TDV Uranium Portfolio Update
Originally published in TDV in April 2020
Cameco has signaled the bulls about a weakness in the supply chain that it may be able to exploit to get the utility companies back to the bargaining table after a decade-long hiatus. We continue to rate the sector a STRONG BUY, timing is great for long term investors.
TDV Uranium Mini Folio
In our uranium special report , released on August 31, 2019, we laid out the case for why the timing was right to gain exposure to uranium in your investment strategy. We have since absorbed Cameco into the TDV portfolio.
Investment Highlights (here is our recap of the strong points from our August report):
Uranium price continues to trend up as shares take a hit on Trump rejection of 232 petition, and remain undervalued along with uranium prices due to the after effects of the Fukushima disaster
Demand for uranium has been growing again in China, India, and Russia with some 56 plants currently under construction around the world, 111 planned, and many more proposed
Commodity cycle has likely bottomed
Not too many quality liquid equity opportunities
Low prices of uranium have dissuaded production and development of new mines
As of Wednesday, the spot price of uranium was $29.1/lb, up 16.7% YTD and 14.9% y-o-y. That’s an impressive showing, especially considering that most commodities are down for the year. While spot prices and the miners took a hit along with the rest of the market in March, prices have now started to recover, led by two significant supply side catalysts: (1) the shutdown of Cameco’s Cigar Lake mine and (2) reduced production from Kazakhstan.
On March 23, Cameco (NYSE: CCJ, MCap $3.54B) announced that it is placing the last of its mines, Cigar Lake, under care and maintenance. The decision was triggered by the Covid-19 pandemic, but the restart may or may not happen once the crisis passes - the company hinted - suggesting that the decision may be price sensitive. The announcement boosted uranium prices sharply and we believe it is another sign of a turning point. Our mini portfolio of companies in this sector have seen a significant rebound, with Cameco up 47.5%, Ur-Energy up 62.5% and Uranium Participation up 38.4% since the date of that announcement.

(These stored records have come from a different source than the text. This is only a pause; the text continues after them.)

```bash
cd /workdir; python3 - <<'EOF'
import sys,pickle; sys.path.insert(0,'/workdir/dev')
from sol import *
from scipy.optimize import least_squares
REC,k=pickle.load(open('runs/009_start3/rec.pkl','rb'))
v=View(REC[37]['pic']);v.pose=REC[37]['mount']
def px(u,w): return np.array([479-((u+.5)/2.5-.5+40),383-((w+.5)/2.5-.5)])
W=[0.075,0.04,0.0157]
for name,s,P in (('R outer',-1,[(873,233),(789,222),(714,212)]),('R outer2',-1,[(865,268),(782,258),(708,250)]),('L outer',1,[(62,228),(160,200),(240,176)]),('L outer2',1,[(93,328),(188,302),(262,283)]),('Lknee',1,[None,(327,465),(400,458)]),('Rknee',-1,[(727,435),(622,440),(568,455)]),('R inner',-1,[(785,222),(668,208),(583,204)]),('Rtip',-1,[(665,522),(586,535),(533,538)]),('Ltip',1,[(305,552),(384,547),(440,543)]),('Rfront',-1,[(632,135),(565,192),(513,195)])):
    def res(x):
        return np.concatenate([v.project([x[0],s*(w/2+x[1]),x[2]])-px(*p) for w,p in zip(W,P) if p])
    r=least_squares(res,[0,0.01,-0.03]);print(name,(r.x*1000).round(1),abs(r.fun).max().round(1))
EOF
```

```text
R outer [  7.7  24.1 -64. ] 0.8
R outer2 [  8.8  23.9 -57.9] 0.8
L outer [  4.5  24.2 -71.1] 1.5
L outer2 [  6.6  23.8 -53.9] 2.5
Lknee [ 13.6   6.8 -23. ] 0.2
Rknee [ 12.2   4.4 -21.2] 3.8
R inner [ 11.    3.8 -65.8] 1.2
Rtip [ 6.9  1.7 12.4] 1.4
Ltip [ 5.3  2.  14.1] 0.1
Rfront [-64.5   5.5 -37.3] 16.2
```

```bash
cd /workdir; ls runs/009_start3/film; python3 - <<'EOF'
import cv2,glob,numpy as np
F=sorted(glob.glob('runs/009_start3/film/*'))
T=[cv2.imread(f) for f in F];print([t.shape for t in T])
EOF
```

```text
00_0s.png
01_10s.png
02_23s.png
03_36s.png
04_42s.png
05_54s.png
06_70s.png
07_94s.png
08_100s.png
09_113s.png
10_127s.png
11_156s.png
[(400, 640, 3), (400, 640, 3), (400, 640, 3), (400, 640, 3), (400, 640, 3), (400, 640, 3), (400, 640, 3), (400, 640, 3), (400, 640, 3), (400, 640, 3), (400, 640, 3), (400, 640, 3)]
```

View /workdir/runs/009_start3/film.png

On Tuesday, Kazakhstan’s state-owned uranium miner Kazatomprom (FRA:0ZQ, MCap €3.1B) announced that in response to the risks posed by the Covid-19 pandemic, it will lower production at its mines for 3 months, with the effect of lowering its own 2020 output by 17.5%.
Kazakhstan is the behemoth of the uranium mining industry, accounting for 42% of world’s supply. This move will singularly remove 7.4% of 2020 world supply. Yesterday, Cameco followed up on its decision by curtailing activities at its fuel servicing facilities in Port Hope, Ontario for four weeks. The move is not expected to have any impact on its current commitments to customers, but is nonetheless significant. Let me explain.
Utilities have been reluctant to sign long-term supply agreements mainly because uranium has been in a supply glut ever since the Fukushima disaster in 2011, with excessive enrichment capacity often lying unutilized.
Recall from our previous report that natural uranium is "enriched" to “fuel-grade” in a process that increases the concentration of U235, or the radioactive component that makes up the fuel rods that go into the reactor.
i.e., Mining = > Refining = > Conversion = > Enrichment = > Fuel Rods
Typically, the enrichment facilities measure their work capacity in Separative Work Units (SWU). When they have excess SWUs which are unutilized, they can use their "tails", or the waste generated from the enrichment process, as a substitute for uranium produced by the miners, a process termed "underfeeding". But what if production capacity gets taken offline even at the enrichment facilities in response to the Covid-19 pandemic?
Cameco is shutting down the mining, refining, and conversion processes, effectively reducing feedstock to the enrichment facilities. The move by Cameco to suspend activities at its fuel servicing facility reveals stresses.
Such disruptions happening in the market will not go unnoticed – if supply genuinely shrinks and prices start to respond, the utilities will be forced to return to the negotiating table to iron out new long term deals.
The cost of fuel is a very minor part of the overall operating cost of running a nuclear power plant; it is well worth their while to ensure the sufficient inventory sooner rather than risk running out of fuel if the supply situation deteriorates. The recent rally has been somewhat news driven and might fade in the near term again, but otherwise our investment thesis is playing out more or less as predicted. Continue to accumulate.